The three women joined Ruth. If anyone could contaminate a site it was Ruth, and the damage was probably already done. Besides, they were there to decontaminate it.

“So what do we do?” Dominique asked as Clara planted the prayer stick into the flower bed beside where Lillian’s body was found.

“We’re going to do a ritual,” Myrna explained. “It’s called smudging. We light this,” Myrna held up the dried herbs, “and then we walk around the garden with it.”

Ruth was staring at the cigar of herbs. “Freud might have a little something to say about your ritual.”

“Sometimes a smudge stick is just a smudge stick,” said Clara.

“Why’re we doing this?” Dominique asked. This was clearly a side to her neighbors she hadn’t seen before and it didn’t seem an improvement.

“To get rid of the bad spirits,” said Myrna. It did, when said so baldly, sound a little unlikely. But Myrna believed it, with all her considerable heart.

Dominique turned to Ruth. “Well, I guess you’re screwed.”

There was a pause and then Ruth snorted in laughter. Hearing that Clara wondered whether turning into Ruth Zardo would be such a bad thing.

“First, we form a circle,” said Myrna. And they did. Myrna lit the sage and sweetgrass and walked from Clara to Dominique to Ruth, wafting the perfumed smoke over each woman. For protection, for peace.

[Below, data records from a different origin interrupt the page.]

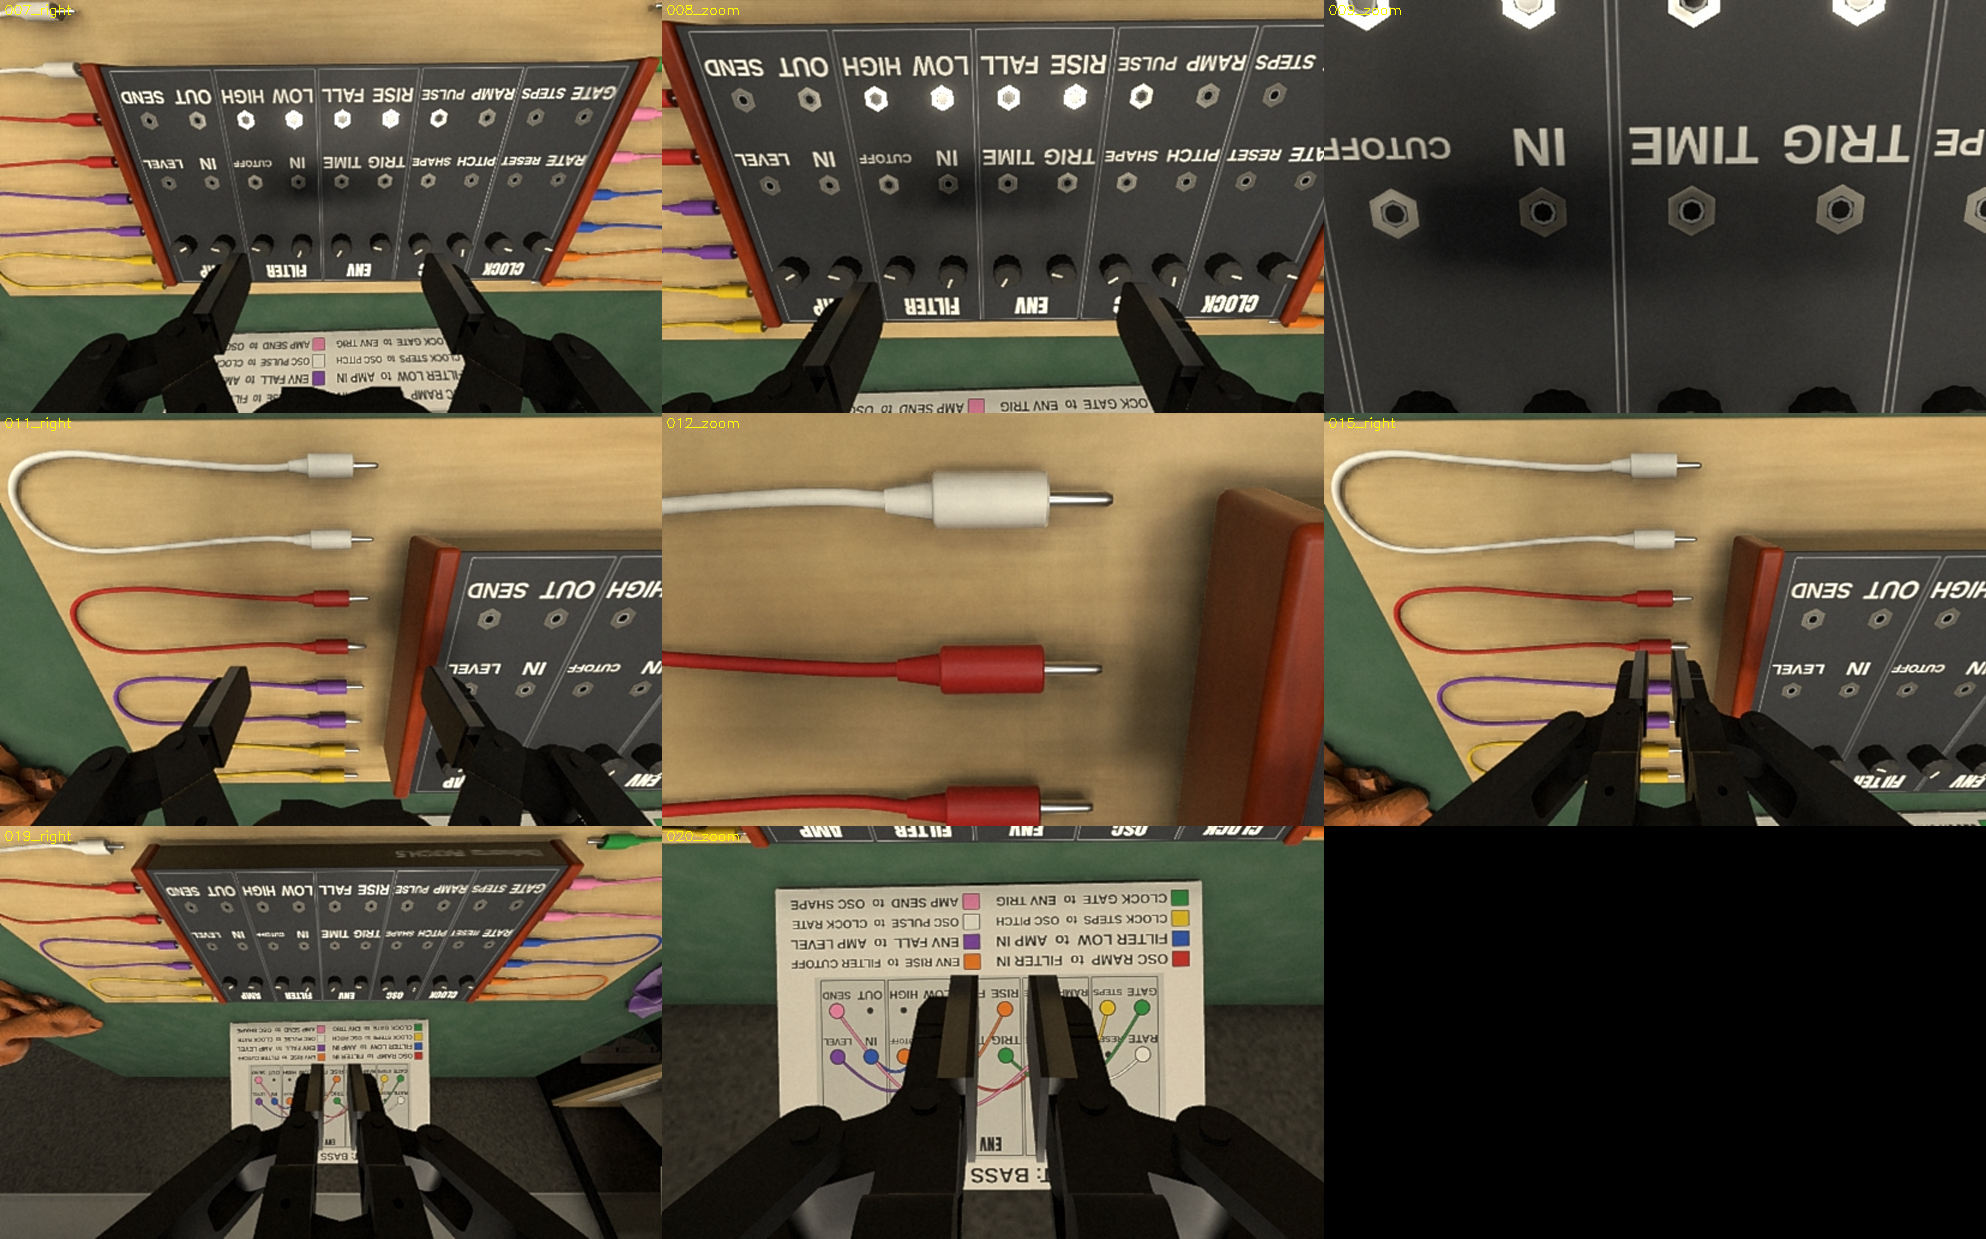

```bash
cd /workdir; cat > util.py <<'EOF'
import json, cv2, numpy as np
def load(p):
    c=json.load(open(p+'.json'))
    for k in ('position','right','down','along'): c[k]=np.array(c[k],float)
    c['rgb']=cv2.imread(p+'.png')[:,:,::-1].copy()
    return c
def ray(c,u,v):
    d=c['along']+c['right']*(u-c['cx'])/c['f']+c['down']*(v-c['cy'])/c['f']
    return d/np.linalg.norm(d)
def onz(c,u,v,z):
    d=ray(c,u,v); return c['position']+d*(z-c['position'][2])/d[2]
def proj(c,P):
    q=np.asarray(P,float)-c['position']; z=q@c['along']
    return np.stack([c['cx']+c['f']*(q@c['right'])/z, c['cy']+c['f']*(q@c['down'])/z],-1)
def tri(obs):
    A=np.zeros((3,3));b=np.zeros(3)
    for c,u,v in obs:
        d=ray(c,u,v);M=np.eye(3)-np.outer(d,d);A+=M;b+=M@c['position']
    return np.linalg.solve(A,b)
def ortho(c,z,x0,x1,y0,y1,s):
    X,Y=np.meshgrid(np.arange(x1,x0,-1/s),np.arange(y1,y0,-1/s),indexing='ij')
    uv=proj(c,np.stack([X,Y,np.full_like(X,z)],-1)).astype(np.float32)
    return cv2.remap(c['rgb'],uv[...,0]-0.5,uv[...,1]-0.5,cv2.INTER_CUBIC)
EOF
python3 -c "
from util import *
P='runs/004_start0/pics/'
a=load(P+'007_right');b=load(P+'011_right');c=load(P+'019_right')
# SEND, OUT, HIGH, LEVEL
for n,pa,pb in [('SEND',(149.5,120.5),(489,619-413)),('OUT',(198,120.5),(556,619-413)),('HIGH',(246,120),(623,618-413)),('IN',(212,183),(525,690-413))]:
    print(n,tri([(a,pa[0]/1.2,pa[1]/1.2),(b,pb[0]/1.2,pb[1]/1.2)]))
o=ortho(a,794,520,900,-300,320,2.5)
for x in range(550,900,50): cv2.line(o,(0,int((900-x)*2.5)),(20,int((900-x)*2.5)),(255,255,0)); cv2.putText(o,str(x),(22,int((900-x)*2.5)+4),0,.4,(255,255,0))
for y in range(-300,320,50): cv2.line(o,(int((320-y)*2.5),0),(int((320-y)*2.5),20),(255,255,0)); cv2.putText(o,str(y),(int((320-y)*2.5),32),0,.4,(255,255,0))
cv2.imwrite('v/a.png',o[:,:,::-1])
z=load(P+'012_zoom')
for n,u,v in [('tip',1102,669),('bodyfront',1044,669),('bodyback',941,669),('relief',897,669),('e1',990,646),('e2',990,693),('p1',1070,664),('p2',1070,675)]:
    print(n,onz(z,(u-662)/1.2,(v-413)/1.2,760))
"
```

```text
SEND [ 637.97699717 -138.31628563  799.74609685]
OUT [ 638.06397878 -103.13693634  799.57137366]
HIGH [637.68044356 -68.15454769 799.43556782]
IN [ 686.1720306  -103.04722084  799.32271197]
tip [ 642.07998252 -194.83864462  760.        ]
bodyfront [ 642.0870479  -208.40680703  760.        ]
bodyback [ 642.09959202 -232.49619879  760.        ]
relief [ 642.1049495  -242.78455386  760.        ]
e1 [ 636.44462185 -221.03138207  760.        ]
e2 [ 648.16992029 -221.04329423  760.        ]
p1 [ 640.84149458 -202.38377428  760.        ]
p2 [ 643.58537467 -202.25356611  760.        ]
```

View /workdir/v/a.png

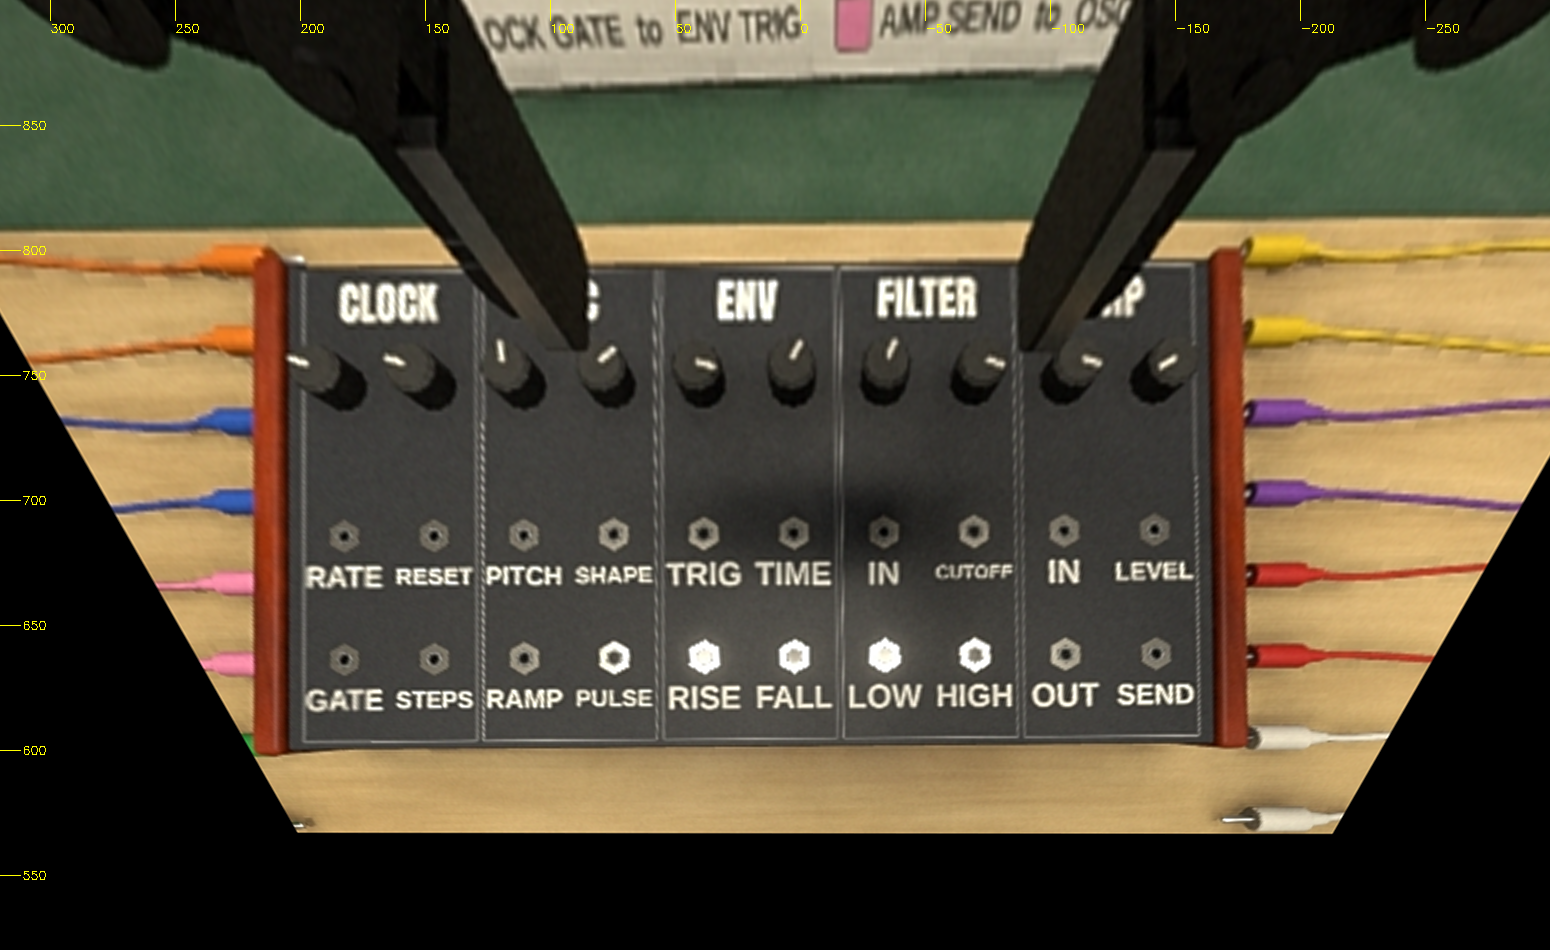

Clara inhaled and closed her eyes as the soft smoke swirled around her for a moment. Taking, said Myrna, all their negative energy. The bad spirits, outside and in. Absorbing them. And making room for healing.

Then they walked around the garden, not just the dreadful place Lillian had died, but the entire garden. They took turns drifting smoke into the trees, into the babbling Rivière Bella Bella, into the roses and peonies and black-centered irises.